Friday, December 11, 2009



why does it seem like all the men in my life are failing me?




Wednesday, June 3, 2009

ne le laissez pas dedans qu'il seulement vous a laissé vers le bas



his heart is divided and his blood can't help but spill.  The tale would make you cry, dear that one drop could tell.
Don't let him in, child.  He'll only let you down
Don't let him in just you stay in your skin.  Keep your hand on the door and remember he's down.
His fear could take him out of here but he's lost.  Oh, is he lost or one hard sell?  He's been in other houses and their warmth but they're no homes a heart can tell.
Don't let him in, child.  He'll only let you down
Don't let him in just you stay in your skin.  Keep your hand on the door.
don't let him in just you keep your light dim.  If he's pounding the floor, turn your head and ignore that he's down.



Thursday, April 23, 2009

Dehors à la mer


I'm not entirely sure how to start this one.
I guess I'll start with this. . .

When the vino has lost its taste. . . When the rage has dissolved into apathy. . .
When everyone wears the same mask. . .
When you can no longer see the dying flicker 
of pinpoint light at the end. . .
When the temple has become just another stone-cold box. . .
When the godseyes have all lost their glory. . .
When there's no place left to hide. . . no refuge. . .

Just drifting out into the void has vastly more appeal than being here, back there, over there, everywhere, and anywhere. . .
When you just want to be Away. . .

When your heart is overwhelmed by everything and nothing at the same time. . .
When all you've ever had has fallen apart at the seems. . .
When you shouldn't be left alone with you thoughts but. . . 
When your surrounded by people who know you but don't know a thing. . .

 Just drifting out into the void is increasingly become more appealing. . .
when you just want to be away


Sunday, March 8, 2009

est-ce que j'étais un imbécile à penser ?


I've grown tired of love
you are the trouble with me
treat me recklessly
all you do is toss me pennies out
but the silence in me is screaming
won't you come and get me?


was i a fool to think? 


you make a mess of me here
i dance a thousand steps for you
if you say yes to me
i'll be whatever gets you through





Saturday, March 7, 2009

a little something.

fall in love or fall in hate.
get inspired or be depressed.
ace a test or flunk a class,
make babies or make art.
speak the truth or lie and cheat
dance on a table or sit in the corner.
life is divine chaos. embrace it 
forgive yourself. breathe.
and enjoy the ride.

-solbeam

Friday, March 6, 2009

et j'ai voulu vous honorer de la vérité

i wish for once it wasn't just me saying how i felt.
its a bittersweet relationship now.
i miss when we were closer then anything
and we were ok with it just being the two of us.

everyone says to move on 
and let you be your own man
but there will always be that part of me
that keeps hoping 
no matter how far it seems we're getting 
you meant more to me than anyone i have ever loved at all*

right now you may not believe that
but know its you who i wish was in front of me
sharing these moments that mean more than time itself 


veuillez me pardonner.
vous savez qui n'etait jamais mon intention 
et j'ai voulu vous honorer de la verite




Tuesday, February 24, 2009

Expectations....

We all think we're going to be great and we feel a little bit robbed when our expectations aren't met.
But sometimes our expectations sell us short.  Sometimes the expected simply pales in comparison to the unexpected.
You got to wonder why we cling to our expectations, because the expected is just what keeps us steady.  Standing still. 
The expected's just the beginning, the unexpected is what changes our lives.

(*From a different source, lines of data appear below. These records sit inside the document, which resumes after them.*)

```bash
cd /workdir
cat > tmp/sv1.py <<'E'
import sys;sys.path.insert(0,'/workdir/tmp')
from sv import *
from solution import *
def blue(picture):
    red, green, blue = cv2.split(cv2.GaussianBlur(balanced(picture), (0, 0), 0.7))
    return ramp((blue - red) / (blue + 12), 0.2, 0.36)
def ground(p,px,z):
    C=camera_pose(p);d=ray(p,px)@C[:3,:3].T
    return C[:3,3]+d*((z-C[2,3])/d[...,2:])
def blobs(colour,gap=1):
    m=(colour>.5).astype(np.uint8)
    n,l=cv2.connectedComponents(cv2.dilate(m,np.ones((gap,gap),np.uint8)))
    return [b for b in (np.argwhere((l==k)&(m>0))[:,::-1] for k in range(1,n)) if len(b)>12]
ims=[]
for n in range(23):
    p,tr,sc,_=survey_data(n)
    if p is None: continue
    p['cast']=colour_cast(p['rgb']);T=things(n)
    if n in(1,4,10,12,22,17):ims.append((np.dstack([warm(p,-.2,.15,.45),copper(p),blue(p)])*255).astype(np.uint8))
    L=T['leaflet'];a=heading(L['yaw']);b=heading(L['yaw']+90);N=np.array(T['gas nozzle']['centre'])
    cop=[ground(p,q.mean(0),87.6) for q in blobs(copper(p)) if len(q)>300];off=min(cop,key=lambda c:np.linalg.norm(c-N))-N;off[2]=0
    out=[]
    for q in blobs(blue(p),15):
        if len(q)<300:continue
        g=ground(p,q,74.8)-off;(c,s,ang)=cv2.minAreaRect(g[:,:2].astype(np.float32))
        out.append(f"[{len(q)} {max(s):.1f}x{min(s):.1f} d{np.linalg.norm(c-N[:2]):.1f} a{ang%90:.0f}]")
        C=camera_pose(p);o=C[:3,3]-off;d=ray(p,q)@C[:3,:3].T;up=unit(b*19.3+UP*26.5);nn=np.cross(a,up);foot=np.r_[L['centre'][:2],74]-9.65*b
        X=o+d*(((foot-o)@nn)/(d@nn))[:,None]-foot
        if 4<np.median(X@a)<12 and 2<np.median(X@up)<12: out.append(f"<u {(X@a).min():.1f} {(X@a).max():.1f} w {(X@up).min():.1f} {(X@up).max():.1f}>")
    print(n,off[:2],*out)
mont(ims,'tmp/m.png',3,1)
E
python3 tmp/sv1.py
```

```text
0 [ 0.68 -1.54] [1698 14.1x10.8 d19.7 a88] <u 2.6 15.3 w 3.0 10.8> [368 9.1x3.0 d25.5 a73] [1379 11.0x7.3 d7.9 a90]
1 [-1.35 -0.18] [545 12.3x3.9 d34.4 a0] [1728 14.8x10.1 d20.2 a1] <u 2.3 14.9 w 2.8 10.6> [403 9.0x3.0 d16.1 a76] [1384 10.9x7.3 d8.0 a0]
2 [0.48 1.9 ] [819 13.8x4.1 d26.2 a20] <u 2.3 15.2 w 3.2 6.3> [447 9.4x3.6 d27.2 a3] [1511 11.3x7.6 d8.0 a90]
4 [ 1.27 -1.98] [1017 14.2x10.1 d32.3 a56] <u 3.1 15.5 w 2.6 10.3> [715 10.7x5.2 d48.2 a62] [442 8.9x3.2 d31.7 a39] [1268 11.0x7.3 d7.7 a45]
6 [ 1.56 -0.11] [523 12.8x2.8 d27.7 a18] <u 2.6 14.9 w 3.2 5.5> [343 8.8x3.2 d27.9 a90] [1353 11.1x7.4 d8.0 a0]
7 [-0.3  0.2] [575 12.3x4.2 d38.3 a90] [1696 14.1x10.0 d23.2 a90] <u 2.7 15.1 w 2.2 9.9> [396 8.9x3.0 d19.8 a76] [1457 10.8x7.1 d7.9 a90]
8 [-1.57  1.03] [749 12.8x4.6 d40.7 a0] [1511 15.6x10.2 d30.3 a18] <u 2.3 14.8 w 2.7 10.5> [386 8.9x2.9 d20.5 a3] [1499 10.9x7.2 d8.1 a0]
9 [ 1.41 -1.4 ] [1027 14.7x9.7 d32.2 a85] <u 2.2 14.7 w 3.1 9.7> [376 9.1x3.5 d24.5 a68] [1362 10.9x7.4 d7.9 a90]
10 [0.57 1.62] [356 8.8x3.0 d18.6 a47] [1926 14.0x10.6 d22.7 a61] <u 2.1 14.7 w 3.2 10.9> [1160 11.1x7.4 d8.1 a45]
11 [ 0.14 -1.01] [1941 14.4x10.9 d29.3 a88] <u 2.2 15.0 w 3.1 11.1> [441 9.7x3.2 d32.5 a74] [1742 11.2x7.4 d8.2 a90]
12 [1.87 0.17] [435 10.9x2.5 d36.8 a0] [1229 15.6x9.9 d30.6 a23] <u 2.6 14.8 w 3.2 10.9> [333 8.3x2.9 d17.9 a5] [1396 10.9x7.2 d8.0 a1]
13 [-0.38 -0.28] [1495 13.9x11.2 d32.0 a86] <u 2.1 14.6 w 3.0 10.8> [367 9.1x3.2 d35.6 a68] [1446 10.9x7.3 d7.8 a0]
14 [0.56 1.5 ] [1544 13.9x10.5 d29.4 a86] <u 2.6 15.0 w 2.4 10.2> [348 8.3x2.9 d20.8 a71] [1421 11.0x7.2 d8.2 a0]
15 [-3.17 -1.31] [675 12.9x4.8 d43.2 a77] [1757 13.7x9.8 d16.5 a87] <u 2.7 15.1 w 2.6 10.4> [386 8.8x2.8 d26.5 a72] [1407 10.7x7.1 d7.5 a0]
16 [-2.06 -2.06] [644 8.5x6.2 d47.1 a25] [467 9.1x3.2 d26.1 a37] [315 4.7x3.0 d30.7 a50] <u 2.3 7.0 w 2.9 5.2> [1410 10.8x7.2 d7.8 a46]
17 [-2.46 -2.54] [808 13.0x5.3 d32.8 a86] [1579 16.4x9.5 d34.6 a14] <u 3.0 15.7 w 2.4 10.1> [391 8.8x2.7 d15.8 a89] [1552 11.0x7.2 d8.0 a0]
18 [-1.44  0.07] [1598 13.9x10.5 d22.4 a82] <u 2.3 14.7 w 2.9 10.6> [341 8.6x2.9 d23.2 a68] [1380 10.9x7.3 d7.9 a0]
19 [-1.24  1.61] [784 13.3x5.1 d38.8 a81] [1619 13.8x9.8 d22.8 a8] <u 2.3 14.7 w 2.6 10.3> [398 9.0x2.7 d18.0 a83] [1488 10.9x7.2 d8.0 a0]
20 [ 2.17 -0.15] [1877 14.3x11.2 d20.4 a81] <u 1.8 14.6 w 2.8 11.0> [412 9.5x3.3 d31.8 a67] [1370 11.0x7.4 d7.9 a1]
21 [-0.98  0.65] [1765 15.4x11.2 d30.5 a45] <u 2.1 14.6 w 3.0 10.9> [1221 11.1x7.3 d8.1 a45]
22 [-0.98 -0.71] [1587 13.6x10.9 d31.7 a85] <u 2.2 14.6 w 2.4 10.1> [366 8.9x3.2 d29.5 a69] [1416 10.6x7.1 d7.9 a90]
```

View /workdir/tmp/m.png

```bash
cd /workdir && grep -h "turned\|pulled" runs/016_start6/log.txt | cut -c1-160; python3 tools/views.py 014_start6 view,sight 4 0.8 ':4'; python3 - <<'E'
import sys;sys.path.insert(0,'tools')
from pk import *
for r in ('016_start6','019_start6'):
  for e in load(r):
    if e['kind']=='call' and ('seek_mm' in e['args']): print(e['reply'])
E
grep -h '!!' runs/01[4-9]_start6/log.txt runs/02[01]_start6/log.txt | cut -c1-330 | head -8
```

today's great happenings: 
-i have potential roomies for next year, and i'm so excited!!
-i made the a.team at unh!!
-my second dimple came out for a little bit...  : )

Thursday, February 19, 2009

"Death and Life"


   cur       f          w              d             dis        and p
A      sed    iend     rought     eath            ease           ain.
  bles       fr           b             br          and                ag


- Charles Carrol Bombaugh, Gleanings for the Curious from the Harvest-Fields of Literature, 1890

Tuesday, February 17, 2009

Something Thats Been On My Mind . . .


           It's interesting how certain people can make you feel.  How you can go through a variety of emotions in just one day sometimes because of these people.  
And I find it funny when someone takes away a lot of your life so that they can live more comfortably.  Meanwhile all you've ever done to them is been nice, never said anything bad about them or done anything to hurt or humiliate them.  Yet they always hurt you.  My mother always said you can't put your trust in people, they will always let you down.  Sometimes thats such a hard thing to grasp because we want to be able to trust people, especially when we're in need of a friend. And then you get this overwhelming feeling of betrayal, sometimes to the point of feeling like your being choked.  Your heart hurts more in that moment then if someone were to hit you with their car.  Not true, but you can't help they way you feel sometimes.  
 
        



 I've learned over the years to keep more things to myself, and let people wonder.  To go for a run instead.  Try it sometime.